Las ruinas

En mi adolescencia, durante el menemismo, la ciudad estaba llena de ruinas. El Puerto, las estaciones de trenes, el Puente Colgante y lo que hoy es la Costanera Este eran espacios de escombros, fierros retorcidos,
esqueletos metálicos y piezas vacías. Con mis amigos buscábamos el peligro y la aventura en esos lugares. Entrábamos de noche a los galpones abandonados del puerto, trepábamos a los elevadores de granos y nos colgábamos mirando los vidrios rotos del Molino Marconetti.

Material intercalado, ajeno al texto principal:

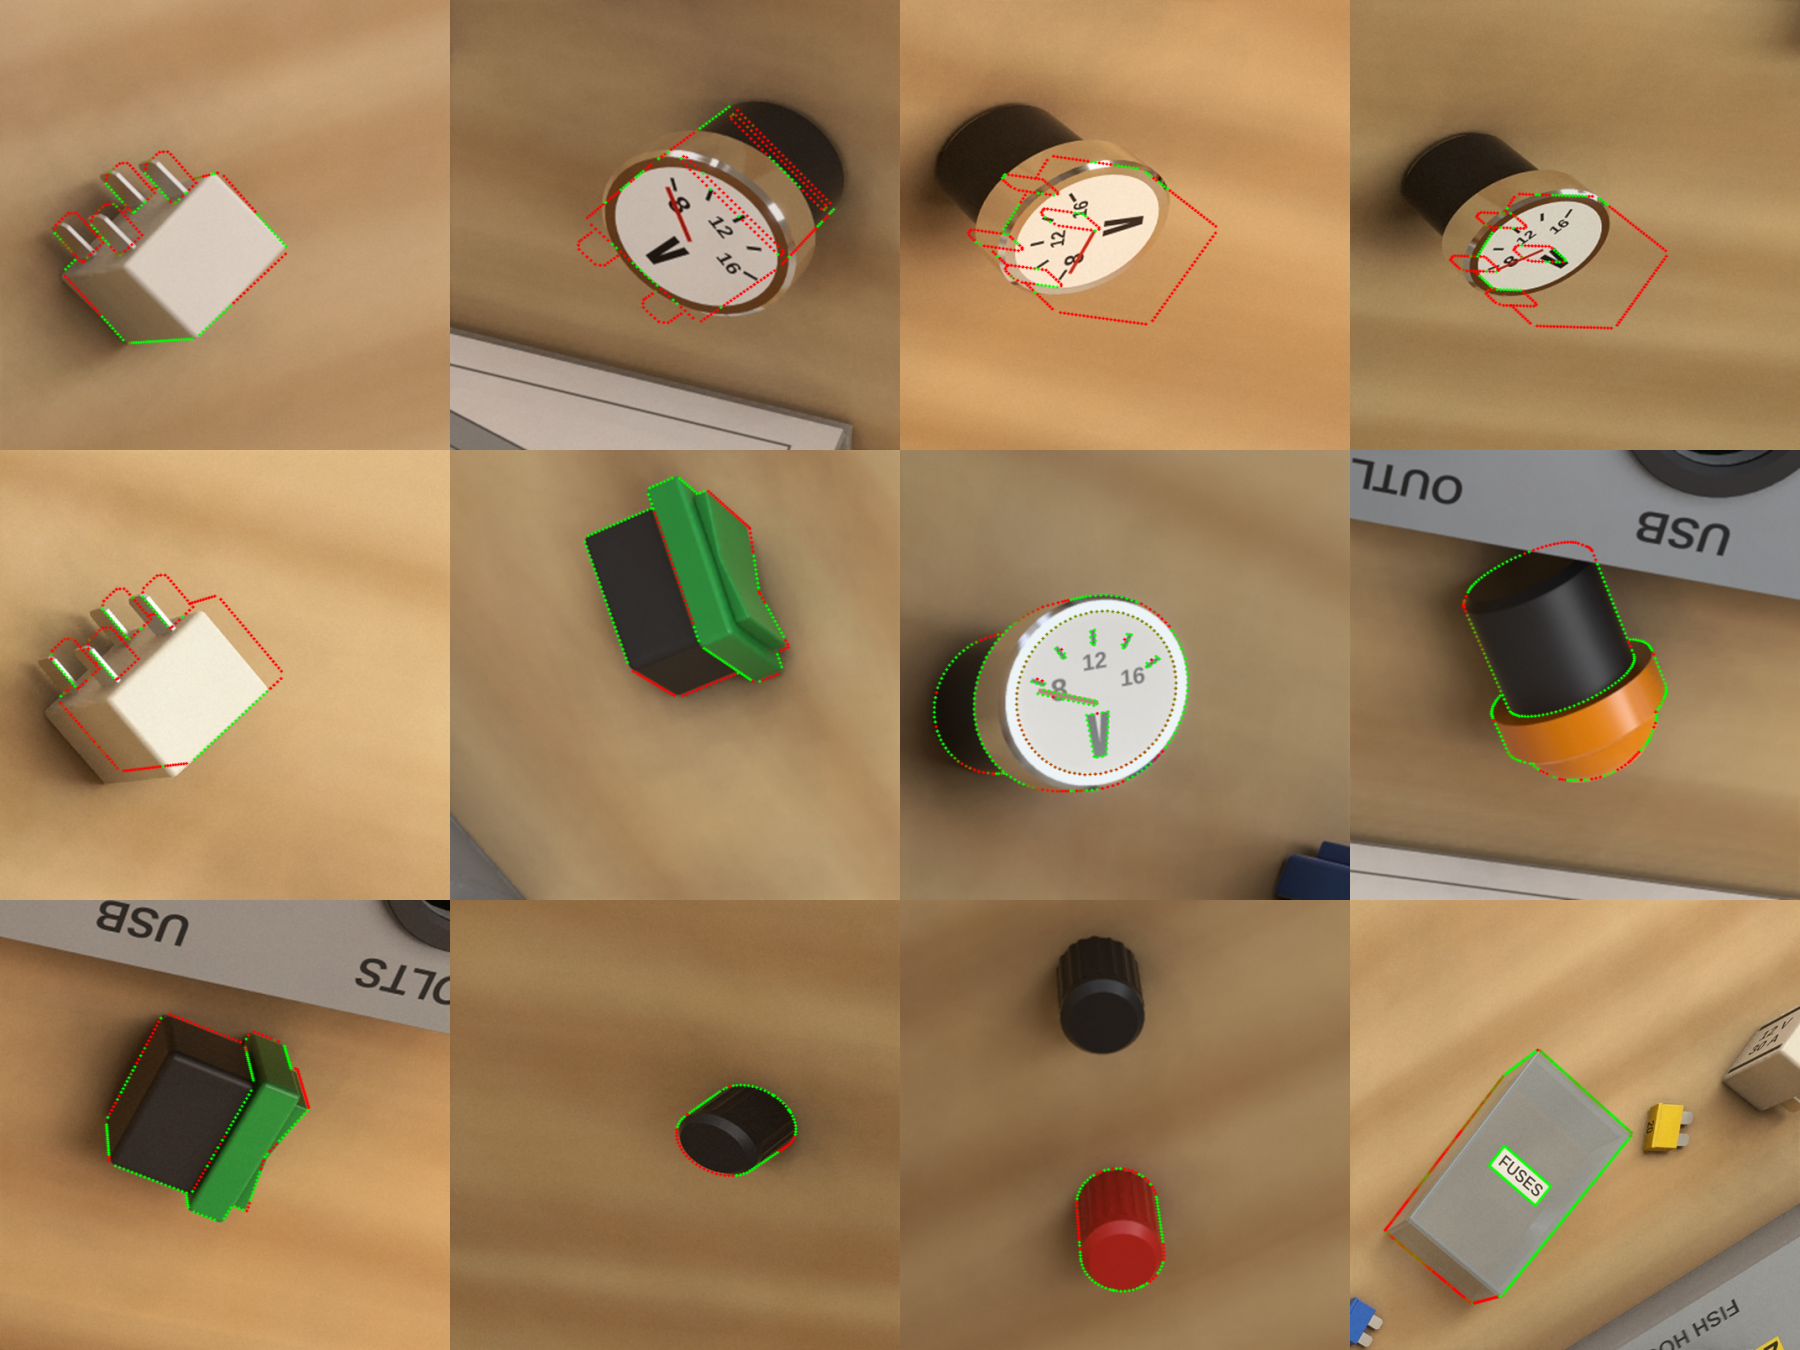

Fumábamos nuestro primer porro en los pedazos de escalera que la inundación del 83 había perdonado, por el Espigón o La Rambla. Subíamos a la única y oxidada torre del puente, mirando desde arriba una ciudad sin rascacielos, y del otro lado, allá abajo donde el puente se derrumbaba de golpe, nos hipnotizaba el abismo de borbotones oscuros del río.

 El antiguo puente era de madera; recuerdo los tablones podridos, con unos tornillos enormes, partidos donde el puente había colapsado.  Una vez subimos con mi amiga Flavia, las dos solas. Se subía por una escalerita que estaba embutida en la estructura de la torre. Ya arriba, el viento era bastante salvaje. Flavia se agarraba de la baranda que le llegaba a la cintura e inclinaba el resto del cuerpo hacia el vacío.
Fantaseábamos con bajar deslizándonos tipo tirolesa por los enormes cables de acero. Aterrizaríamos, sanas y salvas, entre las paredes y habitaciones arrasadas de Piedras Blancas, por donde la vegetación isleña trepaba y sacaba flores amarillas y azules.